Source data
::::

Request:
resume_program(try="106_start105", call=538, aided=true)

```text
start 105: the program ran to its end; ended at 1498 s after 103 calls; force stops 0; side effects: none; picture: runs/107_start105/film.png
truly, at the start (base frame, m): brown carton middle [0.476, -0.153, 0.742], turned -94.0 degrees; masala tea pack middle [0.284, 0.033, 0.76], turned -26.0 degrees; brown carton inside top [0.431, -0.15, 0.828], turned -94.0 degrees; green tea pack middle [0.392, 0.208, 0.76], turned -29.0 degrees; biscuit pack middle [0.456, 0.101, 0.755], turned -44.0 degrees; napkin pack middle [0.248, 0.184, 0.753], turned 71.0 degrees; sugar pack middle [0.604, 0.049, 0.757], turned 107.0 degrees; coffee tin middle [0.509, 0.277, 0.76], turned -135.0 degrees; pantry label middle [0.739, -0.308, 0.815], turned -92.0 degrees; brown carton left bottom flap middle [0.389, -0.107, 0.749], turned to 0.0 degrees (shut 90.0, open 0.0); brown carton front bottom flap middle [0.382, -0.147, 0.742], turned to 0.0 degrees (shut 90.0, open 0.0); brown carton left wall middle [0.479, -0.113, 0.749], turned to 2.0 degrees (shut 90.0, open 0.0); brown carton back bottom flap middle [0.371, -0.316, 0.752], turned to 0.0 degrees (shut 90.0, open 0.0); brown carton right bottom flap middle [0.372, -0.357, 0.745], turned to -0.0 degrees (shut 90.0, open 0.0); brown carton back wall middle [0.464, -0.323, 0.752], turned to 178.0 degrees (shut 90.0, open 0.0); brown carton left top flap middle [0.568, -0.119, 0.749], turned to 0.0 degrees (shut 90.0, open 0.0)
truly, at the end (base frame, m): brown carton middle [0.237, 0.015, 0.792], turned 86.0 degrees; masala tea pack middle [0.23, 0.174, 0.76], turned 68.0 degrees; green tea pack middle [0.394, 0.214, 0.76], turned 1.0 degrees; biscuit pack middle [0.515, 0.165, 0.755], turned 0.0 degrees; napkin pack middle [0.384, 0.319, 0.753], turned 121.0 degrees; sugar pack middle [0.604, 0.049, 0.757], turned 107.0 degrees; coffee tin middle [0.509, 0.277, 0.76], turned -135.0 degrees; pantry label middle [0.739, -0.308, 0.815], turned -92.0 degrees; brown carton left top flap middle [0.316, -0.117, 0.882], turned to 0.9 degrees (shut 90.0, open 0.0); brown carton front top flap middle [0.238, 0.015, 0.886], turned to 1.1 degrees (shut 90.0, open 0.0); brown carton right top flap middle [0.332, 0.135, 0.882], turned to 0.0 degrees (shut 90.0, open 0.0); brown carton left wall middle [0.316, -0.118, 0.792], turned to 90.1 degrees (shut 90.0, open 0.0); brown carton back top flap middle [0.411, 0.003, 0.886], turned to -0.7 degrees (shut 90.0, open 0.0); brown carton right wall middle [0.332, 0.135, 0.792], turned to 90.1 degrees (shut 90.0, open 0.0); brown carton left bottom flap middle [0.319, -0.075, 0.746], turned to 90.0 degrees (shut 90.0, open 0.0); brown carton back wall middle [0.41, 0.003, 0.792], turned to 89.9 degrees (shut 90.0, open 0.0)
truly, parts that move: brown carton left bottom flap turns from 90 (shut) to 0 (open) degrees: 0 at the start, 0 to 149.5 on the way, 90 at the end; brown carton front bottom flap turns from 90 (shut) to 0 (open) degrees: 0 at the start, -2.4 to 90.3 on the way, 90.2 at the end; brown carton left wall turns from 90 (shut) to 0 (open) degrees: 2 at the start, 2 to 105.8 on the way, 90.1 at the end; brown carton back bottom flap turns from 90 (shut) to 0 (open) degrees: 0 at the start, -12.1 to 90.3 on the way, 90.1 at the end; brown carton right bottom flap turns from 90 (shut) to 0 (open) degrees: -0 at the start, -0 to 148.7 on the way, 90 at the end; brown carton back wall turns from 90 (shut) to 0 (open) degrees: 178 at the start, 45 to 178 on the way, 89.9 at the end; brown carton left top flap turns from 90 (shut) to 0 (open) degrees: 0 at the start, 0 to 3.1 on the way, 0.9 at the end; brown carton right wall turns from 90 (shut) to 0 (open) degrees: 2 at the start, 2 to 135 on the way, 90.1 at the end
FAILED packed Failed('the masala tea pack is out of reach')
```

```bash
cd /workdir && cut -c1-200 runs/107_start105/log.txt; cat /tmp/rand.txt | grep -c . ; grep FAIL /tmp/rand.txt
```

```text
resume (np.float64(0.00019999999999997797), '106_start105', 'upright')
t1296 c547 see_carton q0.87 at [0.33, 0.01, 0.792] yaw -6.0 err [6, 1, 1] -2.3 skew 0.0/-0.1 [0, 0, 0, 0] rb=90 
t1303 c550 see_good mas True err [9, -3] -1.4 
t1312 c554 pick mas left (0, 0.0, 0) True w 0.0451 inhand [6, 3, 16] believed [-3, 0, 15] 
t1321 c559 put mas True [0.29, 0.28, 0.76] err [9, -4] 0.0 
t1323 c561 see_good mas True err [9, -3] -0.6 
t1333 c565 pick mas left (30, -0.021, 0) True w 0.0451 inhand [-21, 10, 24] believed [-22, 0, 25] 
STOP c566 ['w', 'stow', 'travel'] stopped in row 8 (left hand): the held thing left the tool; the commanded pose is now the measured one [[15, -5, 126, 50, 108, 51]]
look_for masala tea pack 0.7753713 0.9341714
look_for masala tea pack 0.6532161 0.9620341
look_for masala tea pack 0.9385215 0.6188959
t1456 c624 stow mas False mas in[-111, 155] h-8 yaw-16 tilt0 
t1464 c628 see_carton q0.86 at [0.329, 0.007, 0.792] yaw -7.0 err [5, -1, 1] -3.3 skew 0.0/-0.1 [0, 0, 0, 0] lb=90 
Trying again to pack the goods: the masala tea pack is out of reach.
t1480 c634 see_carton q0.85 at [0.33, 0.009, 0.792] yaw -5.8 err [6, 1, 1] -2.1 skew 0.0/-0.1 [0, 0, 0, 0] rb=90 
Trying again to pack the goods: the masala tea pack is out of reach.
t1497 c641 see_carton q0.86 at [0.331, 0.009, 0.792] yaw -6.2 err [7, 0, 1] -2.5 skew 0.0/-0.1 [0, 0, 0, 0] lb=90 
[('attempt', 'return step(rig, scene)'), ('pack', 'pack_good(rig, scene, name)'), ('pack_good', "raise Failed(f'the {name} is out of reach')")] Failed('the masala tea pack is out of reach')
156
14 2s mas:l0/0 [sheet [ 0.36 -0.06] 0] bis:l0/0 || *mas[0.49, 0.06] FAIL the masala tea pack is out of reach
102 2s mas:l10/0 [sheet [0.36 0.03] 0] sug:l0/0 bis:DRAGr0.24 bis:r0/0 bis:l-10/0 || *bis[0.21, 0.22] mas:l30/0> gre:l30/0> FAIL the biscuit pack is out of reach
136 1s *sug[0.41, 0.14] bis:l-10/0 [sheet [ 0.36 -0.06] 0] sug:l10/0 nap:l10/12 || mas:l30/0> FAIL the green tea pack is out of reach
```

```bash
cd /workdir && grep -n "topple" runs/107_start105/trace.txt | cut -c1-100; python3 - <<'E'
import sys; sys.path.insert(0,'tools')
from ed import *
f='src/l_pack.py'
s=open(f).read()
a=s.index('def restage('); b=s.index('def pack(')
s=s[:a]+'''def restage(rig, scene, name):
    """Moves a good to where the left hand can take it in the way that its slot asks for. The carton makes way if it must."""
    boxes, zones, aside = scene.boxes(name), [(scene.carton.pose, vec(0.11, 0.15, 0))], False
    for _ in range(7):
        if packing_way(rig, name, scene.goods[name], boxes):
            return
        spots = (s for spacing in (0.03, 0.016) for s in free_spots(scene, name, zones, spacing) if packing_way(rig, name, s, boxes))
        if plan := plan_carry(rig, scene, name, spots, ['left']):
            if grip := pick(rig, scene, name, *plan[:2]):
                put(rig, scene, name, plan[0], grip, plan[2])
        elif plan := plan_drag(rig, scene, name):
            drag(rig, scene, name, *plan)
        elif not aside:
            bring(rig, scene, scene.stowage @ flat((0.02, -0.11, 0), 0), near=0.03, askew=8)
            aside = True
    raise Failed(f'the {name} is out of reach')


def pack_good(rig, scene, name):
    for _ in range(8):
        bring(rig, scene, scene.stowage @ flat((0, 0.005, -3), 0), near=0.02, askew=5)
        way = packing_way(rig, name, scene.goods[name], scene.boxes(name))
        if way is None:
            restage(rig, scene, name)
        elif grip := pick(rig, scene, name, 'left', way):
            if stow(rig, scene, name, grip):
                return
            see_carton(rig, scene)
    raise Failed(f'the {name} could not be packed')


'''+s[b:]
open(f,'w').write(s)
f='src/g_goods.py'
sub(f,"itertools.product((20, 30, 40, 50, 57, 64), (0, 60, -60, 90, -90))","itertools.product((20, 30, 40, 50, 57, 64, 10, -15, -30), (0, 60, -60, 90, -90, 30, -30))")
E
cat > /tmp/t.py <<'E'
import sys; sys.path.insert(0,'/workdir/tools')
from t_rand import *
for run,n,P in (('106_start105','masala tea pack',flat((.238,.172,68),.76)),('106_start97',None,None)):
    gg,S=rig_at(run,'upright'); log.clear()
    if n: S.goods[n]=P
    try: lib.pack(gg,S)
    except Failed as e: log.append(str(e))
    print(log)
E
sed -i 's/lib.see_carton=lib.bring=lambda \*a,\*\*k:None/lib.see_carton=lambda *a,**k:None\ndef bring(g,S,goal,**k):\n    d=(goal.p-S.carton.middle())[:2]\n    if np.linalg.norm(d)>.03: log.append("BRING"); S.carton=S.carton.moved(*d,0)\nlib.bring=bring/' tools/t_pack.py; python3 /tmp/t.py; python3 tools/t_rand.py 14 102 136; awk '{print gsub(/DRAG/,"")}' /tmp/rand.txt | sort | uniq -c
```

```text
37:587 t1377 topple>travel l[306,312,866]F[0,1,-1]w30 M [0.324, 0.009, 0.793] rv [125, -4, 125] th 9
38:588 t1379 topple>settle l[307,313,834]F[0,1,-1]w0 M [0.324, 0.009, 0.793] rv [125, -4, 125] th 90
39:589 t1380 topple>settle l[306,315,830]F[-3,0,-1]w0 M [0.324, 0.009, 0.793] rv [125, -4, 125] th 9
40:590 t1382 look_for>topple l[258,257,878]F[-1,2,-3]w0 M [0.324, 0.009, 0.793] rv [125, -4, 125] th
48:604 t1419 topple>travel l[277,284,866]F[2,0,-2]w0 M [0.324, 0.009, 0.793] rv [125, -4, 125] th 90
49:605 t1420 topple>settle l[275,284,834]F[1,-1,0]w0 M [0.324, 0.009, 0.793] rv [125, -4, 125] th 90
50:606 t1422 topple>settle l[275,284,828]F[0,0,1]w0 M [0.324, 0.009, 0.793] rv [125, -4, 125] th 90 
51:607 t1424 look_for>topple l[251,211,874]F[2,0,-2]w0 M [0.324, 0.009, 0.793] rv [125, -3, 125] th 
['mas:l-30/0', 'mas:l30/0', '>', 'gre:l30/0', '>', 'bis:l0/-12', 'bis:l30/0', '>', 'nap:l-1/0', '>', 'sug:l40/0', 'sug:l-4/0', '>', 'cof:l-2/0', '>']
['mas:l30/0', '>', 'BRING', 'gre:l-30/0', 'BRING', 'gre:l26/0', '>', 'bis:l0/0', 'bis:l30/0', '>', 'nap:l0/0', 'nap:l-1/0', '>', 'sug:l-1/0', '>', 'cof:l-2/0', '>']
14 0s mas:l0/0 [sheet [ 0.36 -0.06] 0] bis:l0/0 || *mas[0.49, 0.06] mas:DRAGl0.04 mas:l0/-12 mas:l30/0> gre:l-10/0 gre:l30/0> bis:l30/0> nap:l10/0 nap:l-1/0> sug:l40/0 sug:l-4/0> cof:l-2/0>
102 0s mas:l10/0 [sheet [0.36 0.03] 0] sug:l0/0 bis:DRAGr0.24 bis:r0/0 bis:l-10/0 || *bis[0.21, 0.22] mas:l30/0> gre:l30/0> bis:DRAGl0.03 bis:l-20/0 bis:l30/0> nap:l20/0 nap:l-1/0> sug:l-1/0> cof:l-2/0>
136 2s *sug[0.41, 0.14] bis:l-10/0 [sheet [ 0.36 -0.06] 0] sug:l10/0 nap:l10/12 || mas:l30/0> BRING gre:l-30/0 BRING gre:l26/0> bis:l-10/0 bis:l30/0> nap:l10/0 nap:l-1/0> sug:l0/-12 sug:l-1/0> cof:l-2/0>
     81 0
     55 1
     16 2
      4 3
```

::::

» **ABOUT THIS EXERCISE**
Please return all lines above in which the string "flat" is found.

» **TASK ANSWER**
            bring(rig, scene, scene.stowage @ flat((0.02, -0.11, 0), 0), near=0.03, askew=8)
        bring(rig, scene, scene.stowage @ flat((0, 0.005, -3), 0), near=0.02, askew=5)
for run,n,P in (('106_start105','masala tea pack',flat((.238,.172,68),.76)),('106_start97',None,None)):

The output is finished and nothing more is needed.